Por Jomar Martins (jomar@painelderiscos.com.br)

A Receita Federal não pode aplicar a pena de perdimento apenas com base no mero decurso do prazo de permanência das mercadorias nos recintos aduaneiros. Antes, deve demonstrar a intenção do agente importador em abandonar, efetivamente, a mercadoria na alfândega.

Por isso, a 2ª Turma do Tribunal Regional Federal da 4ª Região (TRF-4) confirmou sentença que, na prática, anulou a pena de perdimento de uma carga de medidores de combustível para caminhões Scania, importada pela Bruning Tecnometal S/A, empresa sediada em Panambi (RS).

No curso do processo, o fisco ‘‘batia na tecla’’ de que a empresa pediu a prorrogação do regime especial de entreposto aduaneiro após o encerramento do prazo deferido pelo fisco – o que é verdade –, mas não configura abandono de mercadoria numa época de pandemia de Covid-19.

O relator da apelação no TRF-4, desembargador Eduardo Vandré Lema Garcia, afirmou que o importador se manifestou dentro do prazo de 45 dias previsto no artigo 409 do Decreto 6.759/2009, requerendo a manutenção no regime de entreposto, o que impede o reconhecimento de seu ‘‘ânimo de renúncia’’ aos bens. Logo, ficou evidente a ilegalidade da conduta da autoridade fiscal.

‘‘Consigno, ademais, que não há na legislação aduaneira previsão expressa a respeito do prazo para o pedido de manutenção no Regime de Entreposto Aduaneiro, sendo adequada a utilização, por analogia, do prazo do art. 409 do Decreto nº 6.759/2009, devidamente observado pela parte impetrante’’, fulminou no acórdão, desacolhendo a apelação do fisco.

Mandado de segurança

Segundo os autos, em 15 de abril de 2019, a empresa pediu e obteve a admissão no regime de entreposto aduaneiro na importação referente à Declaração de Importação – DI 19/0670209-0. O regime está previsto no artigo 9º do Decreto-Lei 1.455/1976 – regulamentado pelo artigo 404 do Regulamento Aduaneiro (Decreto 6.759/2009).

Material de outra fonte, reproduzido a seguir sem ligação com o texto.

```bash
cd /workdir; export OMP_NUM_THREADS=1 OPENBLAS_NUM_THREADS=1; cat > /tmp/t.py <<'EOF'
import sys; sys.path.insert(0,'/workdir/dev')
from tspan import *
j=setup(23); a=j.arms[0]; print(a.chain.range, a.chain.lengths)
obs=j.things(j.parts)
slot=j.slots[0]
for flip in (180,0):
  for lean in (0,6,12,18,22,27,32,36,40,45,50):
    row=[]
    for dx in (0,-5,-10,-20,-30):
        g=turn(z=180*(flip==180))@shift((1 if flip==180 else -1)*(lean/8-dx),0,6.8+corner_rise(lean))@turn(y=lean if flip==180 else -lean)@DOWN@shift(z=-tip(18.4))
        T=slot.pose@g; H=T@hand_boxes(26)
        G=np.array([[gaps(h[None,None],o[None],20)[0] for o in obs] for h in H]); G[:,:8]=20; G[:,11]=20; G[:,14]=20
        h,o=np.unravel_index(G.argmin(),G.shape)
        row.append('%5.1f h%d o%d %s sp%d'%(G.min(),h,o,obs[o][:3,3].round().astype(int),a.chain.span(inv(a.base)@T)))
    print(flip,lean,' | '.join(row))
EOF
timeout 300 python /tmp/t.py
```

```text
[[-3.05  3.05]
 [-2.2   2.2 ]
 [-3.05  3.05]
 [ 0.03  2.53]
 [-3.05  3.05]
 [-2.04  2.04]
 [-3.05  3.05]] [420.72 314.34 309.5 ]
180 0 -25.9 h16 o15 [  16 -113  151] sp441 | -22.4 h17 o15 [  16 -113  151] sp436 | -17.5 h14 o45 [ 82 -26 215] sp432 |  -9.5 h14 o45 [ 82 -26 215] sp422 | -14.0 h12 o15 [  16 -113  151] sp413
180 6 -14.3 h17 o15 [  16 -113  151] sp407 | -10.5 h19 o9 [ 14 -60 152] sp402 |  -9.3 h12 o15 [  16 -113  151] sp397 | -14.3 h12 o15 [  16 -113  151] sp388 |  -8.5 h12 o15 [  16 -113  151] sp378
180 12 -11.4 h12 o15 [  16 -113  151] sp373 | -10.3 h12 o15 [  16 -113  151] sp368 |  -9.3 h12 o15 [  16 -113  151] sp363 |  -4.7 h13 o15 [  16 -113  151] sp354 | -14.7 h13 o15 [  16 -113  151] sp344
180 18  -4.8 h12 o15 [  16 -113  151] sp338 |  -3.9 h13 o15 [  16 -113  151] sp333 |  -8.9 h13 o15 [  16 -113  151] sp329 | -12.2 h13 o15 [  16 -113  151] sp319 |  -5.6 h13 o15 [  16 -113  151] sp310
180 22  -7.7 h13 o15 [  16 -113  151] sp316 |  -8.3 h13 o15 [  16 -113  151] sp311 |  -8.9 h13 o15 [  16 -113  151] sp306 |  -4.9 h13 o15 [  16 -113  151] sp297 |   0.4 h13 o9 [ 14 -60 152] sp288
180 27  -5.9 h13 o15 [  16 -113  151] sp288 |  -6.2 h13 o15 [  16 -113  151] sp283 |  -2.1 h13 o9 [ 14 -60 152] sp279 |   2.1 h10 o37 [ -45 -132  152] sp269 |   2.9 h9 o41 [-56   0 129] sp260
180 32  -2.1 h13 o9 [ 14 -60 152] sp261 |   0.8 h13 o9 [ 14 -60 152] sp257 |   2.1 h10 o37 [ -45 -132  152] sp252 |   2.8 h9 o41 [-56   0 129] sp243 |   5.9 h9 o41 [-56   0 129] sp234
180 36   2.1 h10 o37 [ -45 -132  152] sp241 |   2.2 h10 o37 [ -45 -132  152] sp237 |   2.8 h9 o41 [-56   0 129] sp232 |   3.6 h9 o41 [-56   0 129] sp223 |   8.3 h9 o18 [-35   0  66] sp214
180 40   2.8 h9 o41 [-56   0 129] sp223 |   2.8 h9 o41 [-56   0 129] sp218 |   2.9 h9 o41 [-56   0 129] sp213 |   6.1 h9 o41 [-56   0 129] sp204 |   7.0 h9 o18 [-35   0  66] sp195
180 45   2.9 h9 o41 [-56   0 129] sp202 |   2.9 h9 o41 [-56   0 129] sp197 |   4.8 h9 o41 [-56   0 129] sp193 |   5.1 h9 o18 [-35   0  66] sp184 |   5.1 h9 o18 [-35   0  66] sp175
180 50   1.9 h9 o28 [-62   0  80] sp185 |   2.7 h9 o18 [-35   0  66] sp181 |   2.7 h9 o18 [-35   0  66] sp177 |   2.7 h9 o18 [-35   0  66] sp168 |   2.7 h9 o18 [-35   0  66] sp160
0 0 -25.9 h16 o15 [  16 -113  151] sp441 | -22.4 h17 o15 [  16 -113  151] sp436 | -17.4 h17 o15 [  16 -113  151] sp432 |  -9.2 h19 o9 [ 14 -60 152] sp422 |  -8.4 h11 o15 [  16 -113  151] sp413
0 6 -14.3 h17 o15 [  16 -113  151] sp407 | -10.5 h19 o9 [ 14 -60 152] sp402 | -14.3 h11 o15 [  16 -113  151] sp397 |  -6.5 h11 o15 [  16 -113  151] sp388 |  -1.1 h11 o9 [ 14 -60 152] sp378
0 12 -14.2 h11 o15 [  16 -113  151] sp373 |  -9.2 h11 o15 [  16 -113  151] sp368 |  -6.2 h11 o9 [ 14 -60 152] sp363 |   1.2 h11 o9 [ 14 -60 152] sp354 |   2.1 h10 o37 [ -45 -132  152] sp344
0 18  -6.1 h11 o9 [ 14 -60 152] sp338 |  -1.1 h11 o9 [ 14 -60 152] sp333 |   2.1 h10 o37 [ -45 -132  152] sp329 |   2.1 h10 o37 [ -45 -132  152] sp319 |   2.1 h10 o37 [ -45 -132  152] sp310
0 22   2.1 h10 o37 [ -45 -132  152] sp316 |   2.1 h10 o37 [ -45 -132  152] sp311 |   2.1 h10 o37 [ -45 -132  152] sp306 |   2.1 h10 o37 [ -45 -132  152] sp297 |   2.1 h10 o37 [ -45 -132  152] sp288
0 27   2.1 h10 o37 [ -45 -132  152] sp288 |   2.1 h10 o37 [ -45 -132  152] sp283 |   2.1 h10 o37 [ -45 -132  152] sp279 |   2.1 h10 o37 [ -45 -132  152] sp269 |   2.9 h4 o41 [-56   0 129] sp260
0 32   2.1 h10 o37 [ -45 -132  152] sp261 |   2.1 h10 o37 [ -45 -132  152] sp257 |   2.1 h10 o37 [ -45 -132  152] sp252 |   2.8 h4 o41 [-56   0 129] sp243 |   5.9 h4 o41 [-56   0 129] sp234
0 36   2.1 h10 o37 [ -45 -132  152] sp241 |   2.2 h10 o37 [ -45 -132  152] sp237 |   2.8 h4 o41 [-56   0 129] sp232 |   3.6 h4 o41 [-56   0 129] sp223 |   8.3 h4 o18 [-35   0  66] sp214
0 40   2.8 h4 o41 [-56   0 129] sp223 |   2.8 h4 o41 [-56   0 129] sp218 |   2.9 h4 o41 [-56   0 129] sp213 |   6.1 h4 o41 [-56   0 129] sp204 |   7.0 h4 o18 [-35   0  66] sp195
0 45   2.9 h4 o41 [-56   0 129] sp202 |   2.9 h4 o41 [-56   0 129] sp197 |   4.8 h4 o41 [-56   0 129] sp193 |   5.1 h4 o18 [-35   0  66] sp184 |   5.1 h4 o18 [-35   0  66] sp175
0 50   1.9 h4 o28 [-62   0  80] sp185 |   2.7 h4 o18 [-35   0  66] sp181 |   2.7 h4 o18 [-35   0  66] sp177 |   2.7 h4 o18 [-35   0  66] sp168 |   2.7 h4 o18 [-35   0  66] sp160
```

De acordo com o artigo 408 do Regulamento, a mercadoria poderá permanecer no regime de entreposto pelo prazo de até um ano, prorrogável por período não superior, no total, a dois anos, contados da data do desembaraço aduaneiro de admissão.

Após o término da vigência do regime especial, a empresa requereu à Receita, no dia 11 de maio de 2020, a prorrogação do regime de entreposto por mais um ano. Para tanto, alegou dificuldades financeiras relacionadas à pandemia causada pela Covid-19. O fisco, entretanto, indeferiu o pedido do importador, já que apresentado após o fim da vigência do regime – decisão que restou mantida em sede de recurso administrativo.

Ato contínuo, em 8 de julho de 2020, a Receita Federal procedeu à lavratura do auto de infração e termo de apreensão e guarda fiscal, destinados à aplicação da pena de perdimento. Fundamento administrativo: abandono das mercadorias armazenadas em recinto alfandegado, não desembaraçadas pelo contribuinte, no prazo de 45 dias.

Contra esta decisão, a Bruning Tecnometal S/A impetrou mandado de segurança em face da autoridade fiscal na alfândega. O juízo da 14ª Vara Federal de Porto Alegre, em análise de mérito, reafirmou a concessão da segurança para: anular a decisão administrativa que indeferiu a prorrogação do regime aduaneiro especial e o auto de infração e termo de apreensão e guarda fiscal contidos nos autos do processo administrativo.

Indeferimento ilegal

O juiz federal Fábio Soares Pereira – embora admitindo que o pedido não foi feito dentro do prazo – considerou ilegal o indeferimento da prorrogação, pois o fisco não demonstrou que houve intenção de abandono da mercadoria. Tanto que, ainda dentro do prazo de 45 dias (prazo legal para dar destinação às mercadorias entrepostadas), o importador formulou requerimento de prorrogação do regime.

Nesta hipótese – discorreu na sentença –, a jurisprudência do TRF-4 e do Superior Tribunal de Justiça (STJ) diz que ‘‘para a aplicação da pena de perdimento, não basta o mero exaurimento do prazo; deve haver, também, demonstração do animus de abandono da mercadoria’’.

Em agregação de fundamento, Pereira também citou o parágrafo primeiro do artigo 408 do Regulamento, que diz, ipsis literis: ‘‘Em situações especiais, poderá ser concedida nova prorrogação, respeitado o limite máximo de três anos’’.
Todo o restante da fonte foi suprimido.